Иса Капаев: Наше поколение живет прошлым
Что такое вызовы современности?
Террористы взрывают небоскребы — это ли не вызов? Или же то, что в России гибнет школа художественного перевода, — разве это не вызов современности? Даже египетские пирамиды — это тоже вызов. Поэтому думаю, что формулировка темы нашего “круглого стола” — размыта, и ее следовало бы конкретизировать. Но это замечание для будущих обсуждений.
Я вполне согласен с Владимиром Медведевым, что при социализме литераторы и писатели тяготели к традиционному сознанию. В нем мы видели единственный выход для своих творческих исканий и были обращены в прошлое. Потому что мы не верили в будущее и искали себя в старине. И жили прошлым. К сожалению, наше поколение и по сей день живет прошлым.
Сейчас растет совершенно иная молодежь. Сегодня я встречаюсь с молодыми людьми и с грустью обнаруживаю, что даже тридцатилетние совершенно по-иному смотрят на мир. Мы больше, чем они, интересовались этнографией, больше задумывались о национальной самобытности. Современные молодые люди смотрят на традиционную аварскую одежду так, как некогда мы сами смотрели на национальную одежду шотландцев — килт, короткую мужскую юбку.

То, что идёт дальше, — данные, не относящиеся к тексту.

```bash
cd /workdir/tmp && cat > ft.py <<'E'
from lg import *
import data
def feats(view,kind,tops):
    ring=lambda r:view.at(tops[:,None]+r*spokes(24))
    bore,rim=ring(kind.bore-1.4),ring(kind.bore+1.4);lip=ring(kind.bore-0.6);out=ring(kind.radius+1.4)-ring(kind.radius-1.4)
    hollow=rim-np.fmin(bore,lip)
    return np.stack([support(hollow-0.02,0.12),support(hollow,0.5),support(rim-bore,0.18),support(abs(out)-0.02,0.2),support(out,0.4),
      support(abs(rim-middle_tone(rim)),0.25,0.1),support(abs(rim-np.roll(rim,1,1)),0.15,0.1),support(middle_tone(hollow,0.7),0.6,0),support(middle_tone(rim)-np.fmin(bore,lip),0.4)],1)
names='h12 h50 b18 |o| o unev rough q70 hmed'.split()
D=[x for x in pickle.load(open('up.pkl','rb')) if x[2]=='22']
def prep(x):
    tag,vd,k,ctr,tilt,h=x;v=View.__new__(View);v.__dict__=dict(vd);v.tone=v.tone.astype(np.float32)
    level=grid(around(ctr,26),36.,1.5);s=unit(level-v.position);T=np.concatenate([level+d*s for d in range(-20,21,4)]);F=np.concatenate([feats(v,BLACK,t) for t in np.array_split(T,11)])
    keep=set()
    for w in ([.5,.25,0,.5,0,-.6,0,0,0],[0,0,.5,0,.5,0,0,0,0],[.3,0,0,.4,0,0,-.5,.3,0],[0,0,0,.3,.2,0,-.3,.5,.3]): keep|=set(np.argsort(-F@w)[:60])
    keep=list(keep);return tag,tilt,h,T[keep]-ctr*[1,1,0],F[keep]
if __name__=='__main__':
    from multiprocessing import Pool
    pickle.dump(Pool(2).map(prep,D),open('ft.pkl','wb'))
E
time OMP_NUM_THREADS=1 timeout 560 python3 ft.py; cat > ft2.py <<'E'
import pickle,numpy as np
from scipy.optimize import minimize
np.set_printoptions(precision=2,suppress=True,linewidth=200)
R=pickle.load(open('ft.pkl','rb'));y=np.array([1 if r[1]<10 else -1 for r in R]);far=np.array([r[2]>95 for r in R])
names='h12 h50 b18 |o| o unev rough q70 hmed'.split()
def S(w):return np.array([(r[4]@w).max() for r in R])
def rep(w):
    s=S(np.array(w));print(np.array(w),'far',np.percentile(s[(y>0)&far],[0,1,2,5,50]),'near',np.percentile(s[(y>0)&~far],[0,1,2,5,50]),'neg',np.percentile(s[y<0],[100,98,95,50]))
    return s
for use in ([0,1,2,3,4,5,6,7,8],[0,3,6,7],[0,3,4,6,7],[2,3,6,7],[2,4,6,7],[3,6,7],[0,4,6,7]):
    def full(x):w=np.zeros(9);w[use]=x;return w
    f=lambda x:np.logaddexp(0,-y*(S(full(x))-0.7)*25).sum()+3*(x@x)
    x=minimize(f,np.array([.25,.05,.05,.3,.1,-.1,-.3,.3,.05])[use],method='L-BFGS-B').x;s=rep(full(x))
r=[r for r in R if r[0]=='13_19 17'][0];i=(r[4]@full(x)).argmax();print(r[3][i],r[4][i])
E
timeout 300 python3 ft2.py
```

А ведь многонациональная, многообразная Россия тем и прекрасна, что она многонациональна и многообразна. Поэтому нам, нашему поколению, нужно отстаивать нашу самобытность, чтобы Россия вошла в мир не тем, что бросает вызов современности, пытаясь утвердить свою гегемонию надо всем миром, — это мы уже проходили, — а именно богатством наших национальных культур.
Поэтому мне нравится Япония, которая развивалась естественным образом, используя традиционные элементы культуры так, что они органично вплелись в современный мир. Я не вижу в этом ничего зазорного и думаю, что и Россия также сможет использовать традиционные элементы в построении своего государства, общества и общественного сознания.
Александр Дзасохов: Будущее — не фатально
Мне кажется, журнал очень точно подобрал тему для дискуссии. И это не формальная похвала. В последние пять лет, — может быть, даже четыре года, — вопрос о цивилизациях, темы, связанные с поиском корней различных народов, обращение к эпосу преобладают во всех видах творческой деятельности — литературе, кинематографе, живописи, скульптуре. Занимается этими проблемами, разумеется, и наука. Можно лишь сожалеть о том, что многое из того, что обсуждается в больших аудиториях за пределами России, мало известно в нашей научной среде. Современные информационные службы, при всей кажущейся широте охвата, в силу низкой квалификации сотрудников не доносят эти материалы до российского исследователя. А тема очень актуальна.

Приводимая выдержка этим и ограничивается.